Listed media group Multichoice has reported a boost in earnings for the year ended March 2021, growing profit to over R10 billion and adding 500,000 subscribers in South Africa.
The group published its full year results on Thursday (10 June), showing a 4% increase in revenue to R53.34 billion from R51.4 billion previously. Operating profits rose by 27% to R10.46 billion, and free cash flow was pegged at R10.29 billion, up 10% year on year.
Headline earnings per share climbed from 128 cents to 496 cents for the year. A dividend of 565 cents per share was declared.
- Revenue up 4% to R53.338 billion (2020: R51.387 billion)

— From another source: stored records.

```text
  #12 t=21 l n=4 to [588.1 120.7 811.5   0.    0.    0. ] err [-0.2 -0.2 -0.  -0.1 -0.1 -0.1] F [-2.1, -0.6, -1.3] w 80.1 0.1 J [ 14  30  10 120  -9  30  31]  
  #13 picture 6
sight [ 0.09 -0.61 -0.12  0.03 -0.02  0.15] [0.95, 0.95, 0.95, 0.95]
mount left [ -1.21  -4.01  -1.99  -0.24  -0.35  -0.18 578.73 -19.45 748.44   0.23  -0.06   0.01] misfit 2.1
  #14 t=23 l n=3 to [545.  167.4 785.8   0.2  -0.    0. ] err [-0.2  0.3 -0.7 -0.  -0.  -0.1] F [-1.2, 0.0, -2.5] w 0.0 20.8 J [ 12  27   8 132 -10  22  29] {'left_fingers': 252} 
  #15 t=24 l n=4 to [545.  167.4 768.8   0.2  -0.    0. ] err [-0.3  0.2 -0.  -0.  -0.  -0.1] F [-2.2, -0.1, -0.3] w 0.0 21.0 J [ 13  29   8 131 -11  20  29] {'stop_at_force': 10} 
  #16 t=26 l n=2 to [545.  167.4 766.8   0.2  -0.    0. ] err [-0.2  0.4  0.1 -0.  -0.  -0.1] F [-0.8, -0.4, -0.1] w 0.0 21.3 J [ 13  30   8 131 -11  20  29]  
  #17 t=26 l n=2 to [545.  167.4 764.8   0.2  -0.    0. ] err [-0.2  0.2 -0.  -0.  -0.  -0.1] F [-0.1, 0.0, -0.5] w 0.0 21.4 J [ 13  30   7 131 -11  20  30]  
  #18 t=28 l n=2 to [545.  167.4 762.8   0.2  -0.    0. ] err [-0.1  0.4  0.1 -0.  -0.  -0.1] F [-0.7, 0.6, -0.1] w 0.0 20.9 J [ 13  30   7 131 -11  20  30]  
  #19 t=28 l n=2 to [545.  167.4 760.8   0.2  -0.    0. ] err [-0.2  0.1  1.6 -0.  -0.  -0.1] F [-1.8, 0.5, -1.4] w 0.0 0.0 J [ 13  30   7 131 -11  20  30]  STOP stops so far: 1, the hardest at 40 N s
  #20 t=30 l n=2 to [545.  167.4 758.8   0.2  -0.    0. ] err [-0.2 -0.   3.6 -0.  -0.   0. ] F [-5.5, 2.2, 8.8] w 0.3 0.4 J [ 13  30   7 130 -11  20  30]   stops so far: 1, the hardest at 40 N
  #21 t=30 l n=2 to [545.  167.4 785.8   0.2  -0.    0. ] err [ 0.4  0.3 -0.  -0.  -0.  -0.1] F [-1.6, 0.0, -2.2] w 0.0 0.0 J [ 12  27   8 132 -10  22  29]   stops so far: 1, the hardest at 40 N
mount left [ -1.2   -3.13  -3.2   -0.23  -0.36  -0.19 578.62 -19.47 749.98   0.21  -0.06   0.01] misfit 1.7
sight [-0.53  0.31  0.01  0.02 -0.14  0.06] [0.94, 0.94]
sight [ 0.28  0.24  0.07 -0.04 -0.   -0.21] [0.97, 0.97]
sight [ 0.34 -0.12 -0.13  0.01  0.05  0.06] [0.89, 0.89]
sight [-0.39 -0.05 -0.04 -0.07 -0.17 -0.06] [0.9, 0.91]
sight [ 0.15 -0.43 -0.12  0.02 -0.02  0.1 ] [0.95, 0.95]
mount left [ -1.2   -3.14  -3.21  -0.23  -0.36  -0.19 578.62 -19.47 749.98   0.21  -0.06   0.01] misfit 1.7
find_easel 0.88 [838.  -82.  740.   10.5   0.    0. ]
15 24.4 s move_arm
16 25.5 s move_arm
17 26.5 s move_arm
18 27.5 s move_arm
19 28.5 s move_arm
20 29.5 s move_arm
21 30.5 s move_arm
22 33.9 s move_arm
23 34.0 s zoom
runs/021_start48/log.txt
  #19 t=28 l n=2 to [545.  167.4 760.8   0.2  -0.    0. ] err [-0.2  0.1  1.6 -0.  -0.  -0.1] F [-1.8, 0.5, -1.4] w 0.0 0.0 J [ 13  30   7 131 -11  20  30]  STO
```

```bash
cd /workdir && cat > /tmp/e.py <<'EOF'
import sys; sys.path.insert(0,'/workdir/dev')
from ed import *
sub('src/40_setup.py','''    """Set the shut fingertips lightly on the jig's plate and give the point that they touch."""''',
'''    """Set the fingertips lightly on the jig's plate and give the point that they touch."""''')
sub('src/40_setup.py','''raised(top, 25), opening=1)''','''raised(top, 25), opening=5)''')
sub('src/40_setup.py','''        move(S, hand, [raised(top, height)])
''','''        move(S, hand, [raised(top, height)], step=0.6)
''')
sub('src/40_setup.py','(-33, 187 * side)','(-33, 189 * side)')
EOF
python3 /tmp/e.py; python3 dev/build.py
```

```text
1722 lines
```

- Operating profit up 27% to R10.458 billion (2020: R8.267 billion)
- Profit before tax up 68% to R8.904 billion (2020: R5.314 billion)
- Profit for the year up 118% to R4.077 billion (2020: R1.87 billion)
Mulitchoice added 1.363 million new 90-day-active subscribers over the year, taking its total to 20.86 million in 2021. Of these new additions, 515,000 were in South Africa, and 848,000 were under Rest of Africa.
Blended average revenue per user (ARPU) was R185, with South African ARPU at R277 vs R115 for the Rest of Africa.
The group said that its growth in subscribers and revenue can be attributed to heightened consumer demand for video entertainment services and continued penetration of the mass market.
While the company did benefit from increased demand due to the Covid-19 pandemic, its operations were still negatively affected – particularly the impact of lockdown on production, advertising, and the wider economic strain on commercial subscribers.
“The impact of Covid-19 and the associated lockdowns saw consumers prioritise video services, but a lack of live sport, combined with the inability of commercial subscribers to trade, negatively impacted revenue generation, especially early in the financial year,” it said.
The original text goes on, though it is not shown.